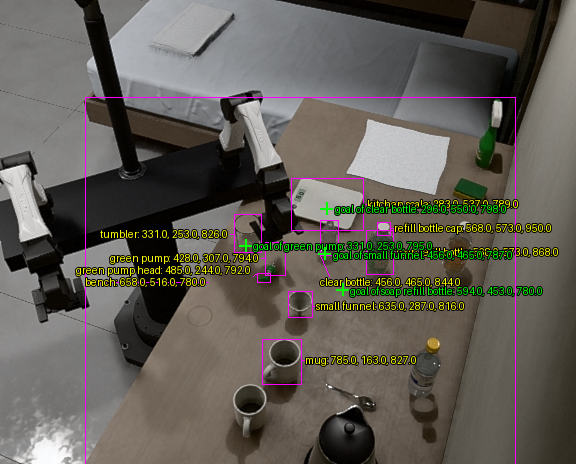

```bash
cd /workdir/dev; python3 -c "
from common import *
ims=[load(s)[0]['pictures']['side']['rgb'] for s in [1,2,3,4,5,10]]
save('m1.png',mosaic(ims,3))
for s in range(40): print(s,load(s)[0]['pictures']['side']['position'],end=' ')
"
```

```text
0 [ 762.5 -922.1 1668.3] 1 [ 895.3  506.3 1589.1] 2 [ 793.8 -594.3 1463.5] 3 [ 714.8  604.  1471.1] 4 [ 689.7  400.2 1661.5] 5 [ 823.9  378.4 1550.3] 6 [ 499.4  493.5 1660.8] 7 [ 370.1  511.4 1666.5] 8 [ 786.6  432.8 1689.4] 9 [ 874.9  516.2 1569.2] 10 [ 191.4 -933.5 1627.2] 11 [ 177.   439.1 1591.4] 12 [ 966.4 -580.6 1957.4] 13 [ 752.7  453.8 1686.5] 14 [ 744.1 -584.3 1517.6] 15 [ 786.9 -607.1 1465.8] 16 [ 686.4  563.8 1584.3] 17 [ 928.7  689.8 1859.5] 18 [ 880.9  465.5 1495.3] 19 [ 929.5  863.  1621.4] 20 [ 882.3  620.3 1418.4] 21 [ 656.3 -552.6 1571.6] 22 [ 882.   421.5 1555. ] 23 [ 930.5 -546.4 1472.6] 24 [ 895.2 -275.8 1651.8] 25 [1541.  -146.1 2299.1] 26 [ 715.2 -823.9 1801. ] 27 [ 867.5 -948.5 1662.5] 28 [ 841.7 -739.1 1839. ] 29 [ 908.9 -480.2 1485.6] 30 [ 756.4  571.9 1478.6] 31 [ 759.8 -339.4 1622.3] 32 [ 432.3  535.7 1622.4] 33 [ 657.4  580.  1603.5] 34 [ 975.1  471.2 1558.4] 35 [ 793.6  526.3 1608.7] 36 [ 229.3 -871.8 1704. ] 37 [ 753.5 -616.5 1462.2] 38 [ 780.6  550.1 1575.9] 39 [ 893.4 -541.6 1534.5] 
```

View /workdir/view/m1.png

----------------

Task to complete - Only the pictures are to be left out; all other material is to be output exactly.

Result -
```bash
cd /workdir/dev; python3 -c "
from common import *
ims=[load(s)[0]['pictures']['side']['rgb'] for s in [1,2,3,4,5,10]]
save('m1.png',mosaic(ims,3))
for s in range(40): print(s,load(s)[0]['pictures']['side']['position'],end=' ')
"
```

```text
0 [ 762.5 -922.1 1668.3] 1 [ 895.3  506.3 1589.1] 2 [ 793.8 -594.3 1463.5] 3 [ 714.8  604.  1471.1] 4 [ 689.7  400.2 1661.5] 5 [ 823.9  378.4 1550.3] 6 [ 499.4  493.5 1660.8] 7 [ 370.1  511.4 1666.5] 8 [ 786.6  432.8 1689.4] 9 [ 874.9  516.2 1569.2] 10 [ 191.4 -933.5 1627.2] 11 [ 177.   439.1 1591.4] 12 [ 966.4 -580.6 1957.4] 13 [ 752.7  453.8 1686.5] 14 [ 744.1 -584.3 1517.6] 15 [ 786.9 -607.1 1465.8] 16 [ 686.4  563.8 1584.3] 17 [ 928.7  689.8 1859.5] 18 [ 880.9  465.5 1495.3] 19 [ 929.5  863.  1621.4] 20 [ 882.3  620.3 1418.4] 21 [ 656.3 -552.6 1571.6] 22 [ 882.   421.5 1555. ] 23 [ 930.5 -546.4 1472.6] 24 [ 895.2 -275.8 1651.8] 25 [1541.  -146.1 2299.1] 26 [ 715.2 -823.9 1801. ] 27 [ 867.5 -948.5 1662.5] 28 [ 841.7 -739.1 1839. ] 29 [ 908.9 -480.2 1485.6] 30 [ 756.4  571.9 1478.6] 31 [ 759.8 -339.4 1622.3] 32 [ 432.3  535.7 1622.4] 33 [ 657.4  580.  1603.5] 34 [ 975.1  471.2 1558.4] 35 [ 793.6  526.3 1608.7] 36 [ 229.3 -871.8 1704. ] 37 [ 753.5 -616.5 1462.2] 38 [ 780.6  550.1 1575.9] 39 [ 893.4 -541.6 1534.5] 
```

View /workdir/view/m1.png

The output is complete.